Last summer, I was part of a marathon clinic group at the Running Room in Halifax. What I love about running clinics is that you get to meet so many different people and draw on each other's experiences and backgrounds to inspire each other. And by the end of the clinic, you usually get to know each other really well.
So last fall, after most of the group had run their races, we got together at a local restaurant to share some of each other's experiences and race stories. I had yet to run my race - Legs for Literacy in Moncton - but I showed up to hear how the others had fared (many of them had run the PEI Marathon) and learn from their experiences.
We took turns going around the table, each individual sharing their stories. Most of the women in my pace group had had a fantastic race, and accomplished, or even bested, their race time of four hours. Wendy had even qualified for Boston. And while I sat there fascinated by all their stories, my stomach was also tied up in knots, because I still had yet to run my race.

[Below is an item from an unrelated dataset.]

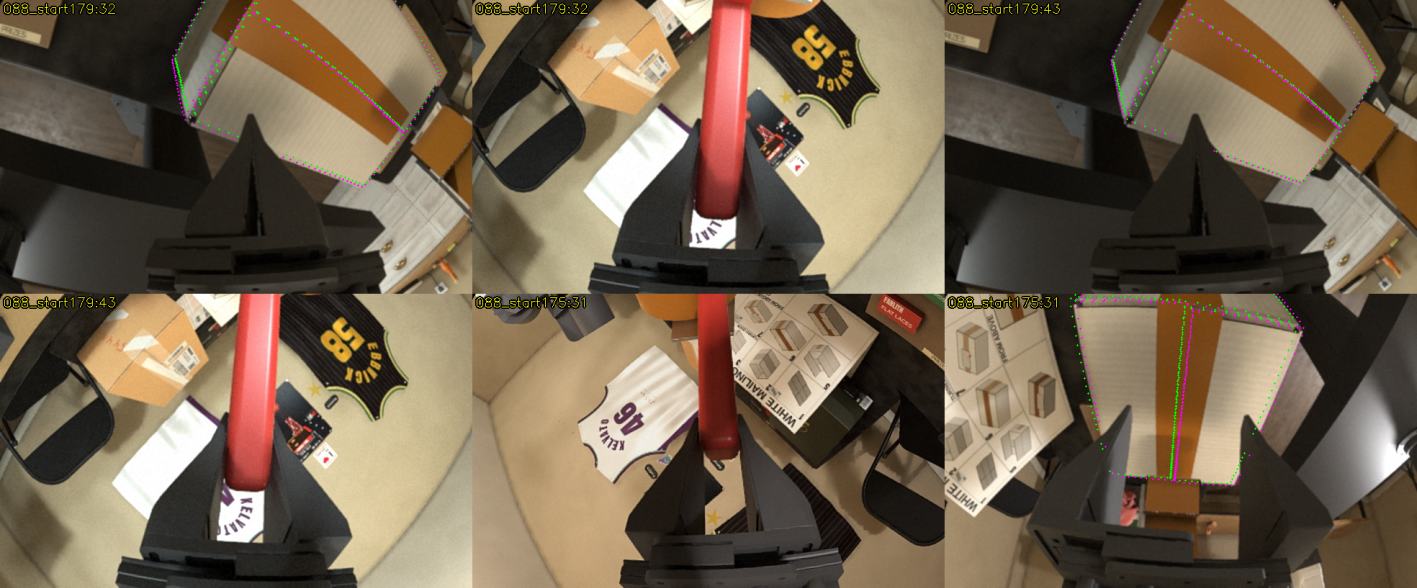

And then there was Greg's story, which I still carry with me to this day. He shared how he had made a point of thinking of all the people who had helped and inspired him through the several weeks and months of training, all of whom had played a part in helping to get him to the start line on the day of the race -- from his wife and family, to friends, colleagues and even members of the pace group he ran with.
He had then scribbled those names onto slips of paper, and put them in his pocket on race day. Then, when he reached a certain kilometre marker, he had started pulling them out, one at a time, thinking of the person and sending out a silent message of thanks to that individual. And then he left the slips of paper on the ground and kept running.
I love that story - it's such a good reminder of the roles that our friends and family and other support networks play in getting us to the start (and finish) lines on race day. And while I don't necessarily scribble people's names on slips of paper (there's just so much jammed into my water belt and pockets on race day, I don't think I could fit anything else in), I do make a point now of remembering of all of the people without whom I wouldn't have made it to the race course - from my husband (aka, "coach"), to my parents, my running group and friends. When my legs get tired and the kilometres seem endless, I send out a silent little message of thanks to them. And somehow, thinking of all the people who believe in me helps make my legs feel lighter and my determination stronger.
So if you're looking for inspiration as you prepare for your big fall race, take out a piece of paper and scribble down the names of all of the people who helped you get there. You'll be amazed at just how long that list is, and how strong your support network is.